Radiografia do envolvimento dos jovens no tráfico de drogas

“A gente não pode confiar nem no travesseiro que deita. (…) Depois que entra [no tráfico], não pode mais fazer as mesmas coisas de quando era livre. (…) Se entrou, tem que ficar até o final. É entre a vida e a morte ou então na cadeia.”

null O depoimento acima é um reflexo da opção de jovens das favelas pelo tráfico de drogas diante de uma perspectiva de vida nada promissora, que inclui falta de oportunidade de trabalho, baixa escolaridade, moradia insalubre e preconceito social. Assim, muitos acabam por levar uma vida curta e cheia de riscos — mas também bastante lucrativa. O gerente-geral de uma boca-de-fumo, por exemplo, se expõe a confrontos com a polícia e facções rivais, mas pode ganhar de 2 a 3 mil reais por semana.

É o que mostra o estudo dos cientistas sociais Otávio Neto, Marcelo Moreira e Luiz Fernando Sucena, da Fundação Oswaldo Cruz (Fiocruz). Eles traçaram um perfil dos jovens envolvidos com o tráfico no Rio de Janeiro, exposto no livro Nem soldados, nem inocentes . Ao longo de um ano entre 1999 e 2000, os pesquisadores monitoraram e avaliaram o Sistema Aplicado de Proteção, criado pelo governo estadual para retirar os jovens do tráfico e garantir sua reintegração social. Os autores entrevistaram e acompanharam o dia-a-dia de 88 integrantes do projeto com idade entre 14 e 19 anos (79 homens e 9 mulheres) que já haviam sido detidos por envolvimento no tráfico. Eles acompanharam ainda entrevistas feitas por psicólogos, assistentes sociais e educadores de quatro ONGs.

null Afastar esses jovens do crime não é fácil. Além da falta de opções e do ciclo de dependência química e econômica em que eles se inserem uma vez envolvidos no tráfico, muitos não consideram sua atividade ilícita. “Eles dizem que não obrigam ninguém a subir o morro e comprar droga”, diz Marcelo. Um dos entrevistados confirma essa visão: “É um trabalho como outro qualquer. Tem horário, função e salário.” A remuneração, aliás, é grande atrativo do mercado das drogas: 46 entrevistados citaram ’a necessidade de ganhar dinheiro’ como a maior motivação para sua entrada no tráfico.
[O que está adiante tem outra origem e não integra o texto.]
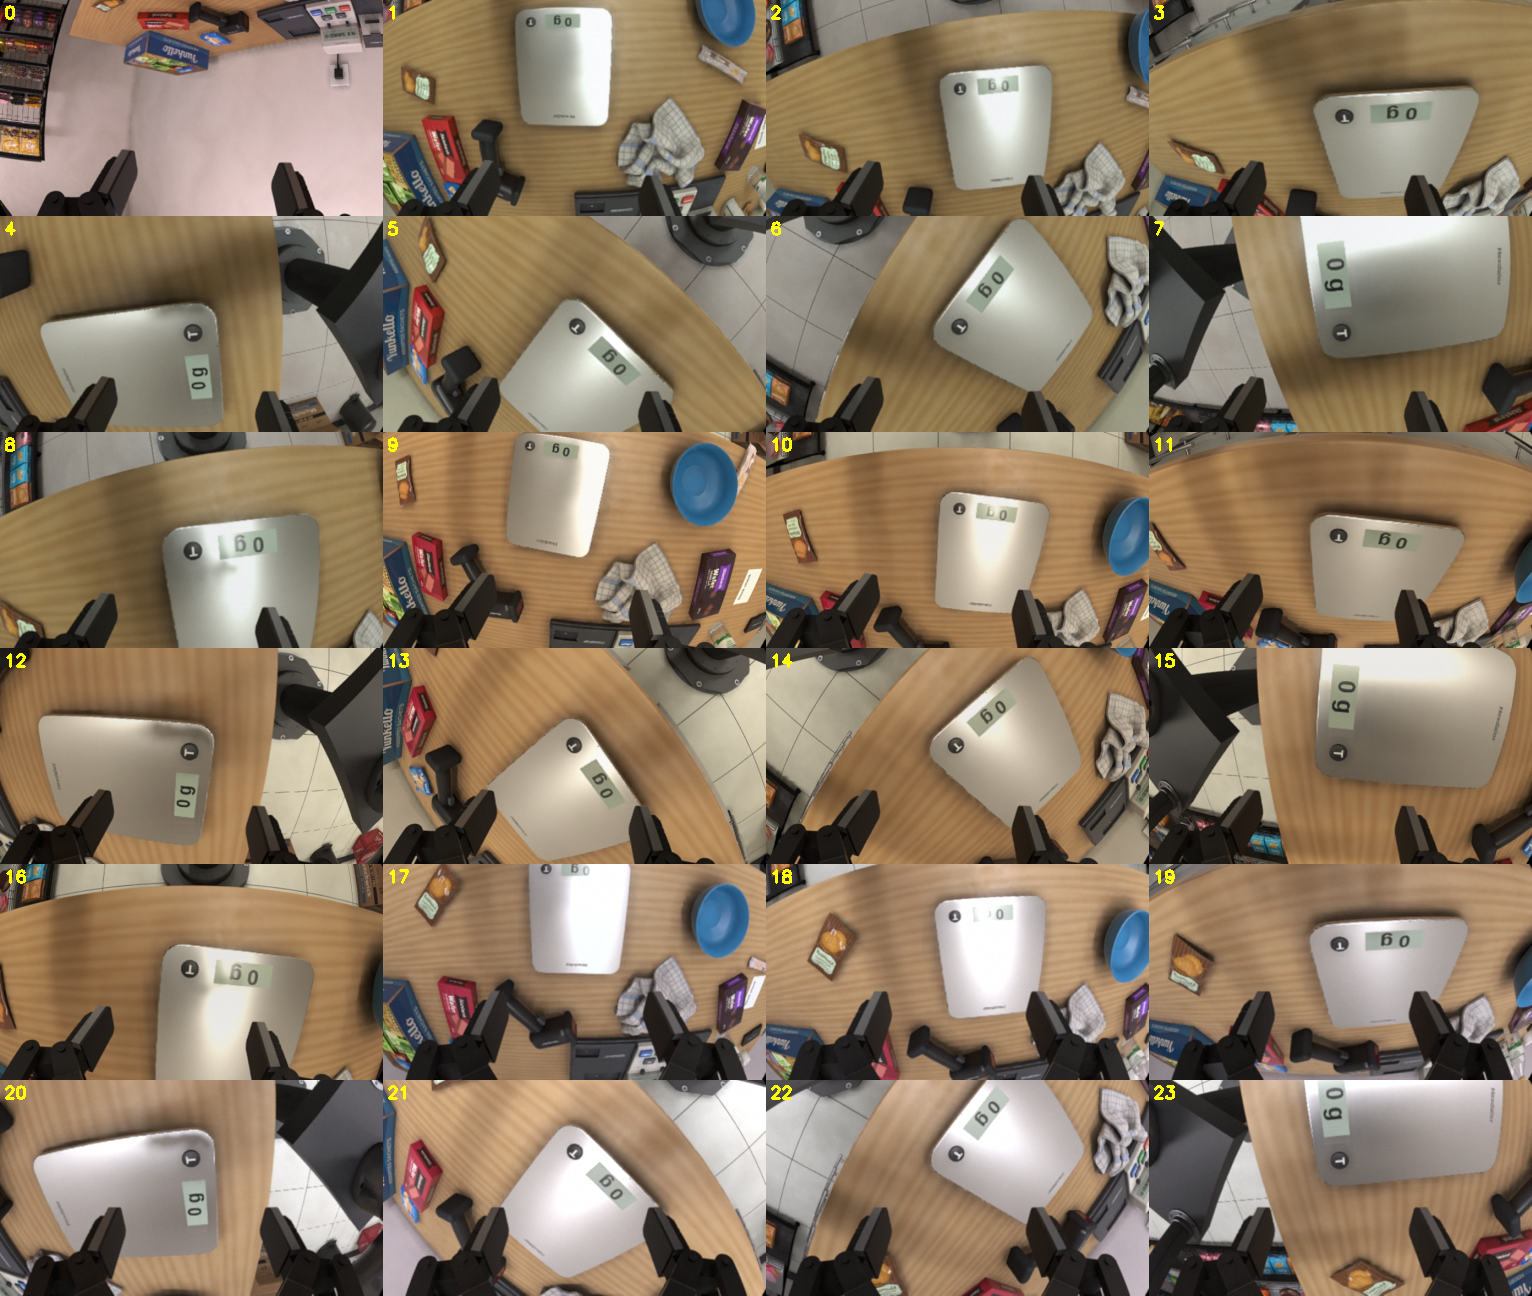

Dos 55 jovens que declararam sua renda semanal no ’movimento’, 22 recebiam acima de R$ 500; 15 tinham salário entre R$ 100 e 200; 4 entre R$ 300 e 400; 1 com R$ 100. Os 13 restantes relacionaram seu salário à quantidade de drogas que vendiam. Com o dinheiro, os jovens ajudam a família e também satisfazem os próprios desejos de consumo. “Mas esses jovens estão envolvidos no ’varejo’ das drogas”, ressalta Marcelo. “Esse setor, embora seja o mais visível e conhecido do mercado ilícito do tráfico, é o menos lucrativo, sobretudo se comparado aos que fazem a lavagem de dinheiro no mercado lícito internacional.”

Os jovens podem conseguir quantias ainda maiores que as citadas acima e ascender na vasta hierarquia do tráfico, caso demonstrem bom manejo de armas e coragem no embate com policiais para conquistar a confiança do gerente da boca-de-fumo e do dono. “Mas são pouquíssimos os que ascendem até os cargos mais elevados”, ressalta Marcelo. “A maioria morre antes.”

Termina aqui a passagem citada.